Разные планы приходили ему в голову, но все они были противозаконными. В первую очередь необходимо было выяснить характер Изменения, узнать, как оно повлияет на Нойс. В конце концов никогда нельзя знать заранее…

 

Гнетущая тишина пробудила Харлана от воспоминаний. Он снова был в кабинете Расчётчика. Вой искоса поглядывал на него. Рядом с креслом Харлана стоял Фарук, склонив над ним свою голову мертвеца.
В наступившей тишине было что-то зловещее. Всего мгновенье потребовалось Харлану, чтобы понять, в чём дело. Анализатор молчал.
Харлан вскочил:
— Получили ответ, Расчётчик?
Фарук взглянул на плёнки, зажатые в его руке.
— Да, конечно, только вот немного странный.
— Покажите. — Протянутая рука Харлана заметно дрожала.
— В том-то и дело, что нечего показывать. — Голос Фарука доносился откуда-то издалека. — В новой Реальности ваша дамочка не существует. Нет её, фу-фу, испарилась! Никаких сдвигов личности, ничего. Я просчитал все переменные вплоть до значения вероятности в одну стотысячную, её нигде нет.
Больше того, — он задумчиво потёр подбородок своими длинными сухими пальцами, — при той комбинации фактов, которые вы мне дали, я не совсем понимаю, как она могла существовать в предыдущей Реальности.
Харлан еле слышал его; комната медленно поплыла перед глазами.
— Но ведь Изменение так незначительно.
— Знаю.
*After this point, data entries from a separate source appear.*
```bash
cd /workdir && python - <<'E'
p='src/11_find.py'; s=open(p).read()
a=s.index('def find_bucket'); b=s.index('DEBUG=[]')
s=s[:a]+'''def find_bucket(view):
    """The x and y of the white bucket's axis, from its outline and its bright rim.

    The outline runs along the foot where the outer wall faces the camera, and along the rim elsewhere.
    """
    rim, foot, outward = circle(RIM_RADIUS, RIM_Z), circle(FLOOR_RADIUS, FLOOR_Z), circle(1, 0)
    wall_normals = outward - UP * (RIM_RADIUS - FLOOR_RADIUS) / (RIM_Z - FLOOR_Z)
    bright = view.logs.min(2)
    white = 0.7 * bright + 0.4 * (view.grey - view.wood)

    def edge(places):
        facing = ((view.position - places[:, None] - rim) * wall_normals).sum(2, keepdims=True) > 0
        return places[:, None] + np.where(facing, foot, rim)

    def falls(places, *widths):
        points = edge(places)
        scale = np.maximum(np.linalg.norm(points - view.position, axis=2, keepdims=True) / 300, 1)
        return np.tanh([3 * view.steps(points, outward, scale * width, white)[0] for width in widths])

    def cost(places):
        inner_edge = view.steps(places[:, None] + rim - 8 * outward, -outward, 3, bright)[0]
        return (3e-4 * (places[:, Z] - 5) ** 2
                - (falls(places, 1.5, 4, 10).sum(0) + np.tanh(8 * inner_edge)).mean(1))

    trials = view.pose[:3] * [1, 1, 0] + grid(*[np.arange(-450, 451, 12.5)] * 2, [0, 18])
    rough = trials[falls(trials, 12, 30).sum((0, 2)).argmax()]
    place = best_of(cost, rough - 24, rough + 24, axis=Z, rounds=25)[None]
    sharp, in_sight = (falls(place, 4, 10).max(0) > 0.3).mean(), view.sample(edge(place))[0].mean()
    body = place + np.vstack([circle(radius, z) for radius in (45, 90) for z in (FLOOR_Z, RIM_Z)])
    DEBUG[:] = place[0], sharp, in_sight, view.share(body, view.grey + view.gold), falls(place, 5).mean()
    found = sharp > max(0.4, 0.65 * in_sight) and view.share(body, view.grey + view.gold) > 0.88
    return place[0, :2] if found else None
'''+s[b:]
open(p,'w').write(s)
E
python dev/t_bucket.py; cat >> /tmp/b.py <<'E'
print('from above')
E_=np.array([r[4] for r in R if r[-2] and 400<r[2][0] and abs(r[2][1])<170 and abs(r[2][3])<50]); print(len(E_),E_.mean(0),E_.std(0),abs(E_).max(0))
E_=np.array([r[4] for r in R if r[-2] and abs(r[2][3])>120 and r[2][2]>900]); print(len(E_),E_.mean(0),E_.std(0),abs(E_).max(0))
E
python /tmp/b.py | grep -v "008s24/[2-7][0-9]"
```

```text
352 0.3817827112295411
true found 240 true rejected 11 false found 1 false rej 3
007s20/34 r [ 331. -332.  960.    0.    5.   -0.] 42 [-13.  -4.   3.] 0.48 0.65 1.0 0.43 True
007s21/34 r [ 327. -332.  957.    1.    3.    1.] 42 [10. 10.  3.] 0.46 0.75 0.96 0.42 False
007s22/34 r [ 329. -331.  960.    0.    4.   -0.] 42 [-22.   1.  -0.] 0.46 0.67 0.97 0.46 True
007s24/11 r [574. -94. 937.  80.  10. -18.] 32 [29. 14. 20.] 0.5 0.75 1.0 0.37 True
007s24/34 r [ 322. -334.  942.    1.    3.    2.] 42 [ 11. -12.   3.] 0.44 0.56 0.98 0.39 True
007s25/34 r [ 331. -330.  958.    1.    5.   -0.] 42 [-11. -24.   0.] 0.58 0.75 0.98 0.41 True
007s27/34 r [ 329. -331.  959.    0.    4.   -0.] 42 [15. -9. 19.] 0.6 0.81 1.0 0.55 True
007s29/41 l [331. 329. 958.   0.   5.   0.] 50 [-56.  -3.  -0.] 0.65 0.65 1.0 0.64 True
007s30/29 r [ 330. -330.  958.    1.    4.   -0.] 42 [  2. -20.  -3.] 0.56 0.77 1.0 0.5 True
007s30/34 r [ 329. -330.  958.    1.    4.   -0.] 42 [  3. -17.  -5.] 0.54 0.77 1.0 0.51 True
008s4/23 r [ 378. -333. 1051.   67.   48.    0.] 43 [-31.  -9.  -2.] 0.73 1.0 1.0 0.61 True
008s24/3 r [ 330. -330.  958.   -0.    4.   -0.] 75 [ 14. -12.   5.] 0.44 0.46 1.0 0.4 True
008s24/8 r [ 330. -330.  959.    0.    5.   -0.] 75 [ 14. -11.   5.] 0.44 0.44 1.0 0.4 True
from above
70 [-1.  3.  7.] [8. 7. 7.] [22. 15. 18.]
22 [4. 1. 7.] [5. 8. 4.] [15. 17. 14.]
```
Просто странное стечение обстоятельств. Так вы возьмёте плёнки?
Харлан даже не заметил, как он взял их. Нойс исчезнет? Её не будет в новой Реальности? Неужели это возможно?
Он почувствовал чью-то руку на своём плече, в ушах прозвучал голос Социолога:
— Что с вами, Харлан? Вам нездоровится?
Рука отдёрнулась, словно пожалев о своём неосмотрительном контакте с телом Техника.
Харлан проглотил слюну и усилием воли придал лицу спокойное выражение.
— Со мной всё в порядке. Будьте добры проводить меня к капсуле.
Нельзя проявлять свои чувства так открыто. Его долг вести себя так, словно эти исследования и в самом деле представляют для него чисто академический интерес. Любой ценой он должен скрыть огромную, непереносимую радость, захлестнувшую его при мысли о том, что Нойс не существует в новой Реальности.